Insomniac City Book Review – The Literary Edit

Some of my favorite books are set in the Big Apple – A Little Life, Places I Stopped At on the Way Home, The Catcher in the Rye, The Goldfinch – but it wasn’t until about a month ago that I first heard about Insomniac City by Bill Hayes. In one of the many Facebook groups I’m just a member of to discuss an unwavering passion for books, someone asked, “What’s your favorite book in New York?” and a number of people named Insomniac City as one of them. When I found a used hardcover edition at Gertrude + Alice, I quickly added it to my growing collection of unread books and spent a balmy afternoon on Bronte Beach reading it cover to cover.

Insomniac City Book Review

The kind of books that instantly take you to another time and city, from the moment I started Insomniac City, I didn’t want it to end. A beautiful portrayal of two of Bill’s great loves – Oliver Sacks and New York City – Insomniac City, a beautiful collection of vignettes from his time in the Big Apple, and both the insignificant and notable moments that were put together to create his tapestry Time there.

A representation of both the tender and the destructive nature of love; An example of the often simple and complex beauty of human life, Insomniac City is an intricately woven portrait of New York’s mesmerizing urban jungle. It’s a celebration of love. in all of its many forms. From unimportant meetings with strangers on the sidewalk to silhouettes of his time with Oscar, Insomniac City pays homage to everyday life and the ordinary that sit so neatly next to the moments and memories that change our beings.

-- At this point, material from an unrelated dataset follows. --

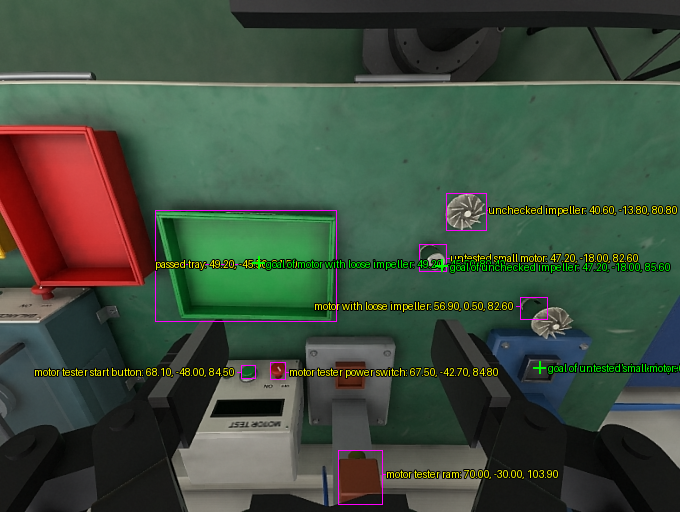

I have already quoted my favorite part of his memoir in a post I wrote about my 5th Australian anniversary. But I’ll leave it here again As someone who has often dreamed of writing a book about my time Down Under, perhaps the most relevant line to me was when Hayes wrote about his need to leave New York to write about it. It is a term that I have thought about at times when looking at my own collection of words that were not written about Sydney. He also wrote about talking to his former agent, Wendy, who once said about New York that she loved it so much that she couldn’t stand the thought that it would go on without her. “Yet,” he wrote, “the thought of leaving it, knowing how much I would miss it, is too painful to think about.” A feeling that is so exquisitely applicable to anyone who has had a great love affair with a city, similar to mine with Sydney.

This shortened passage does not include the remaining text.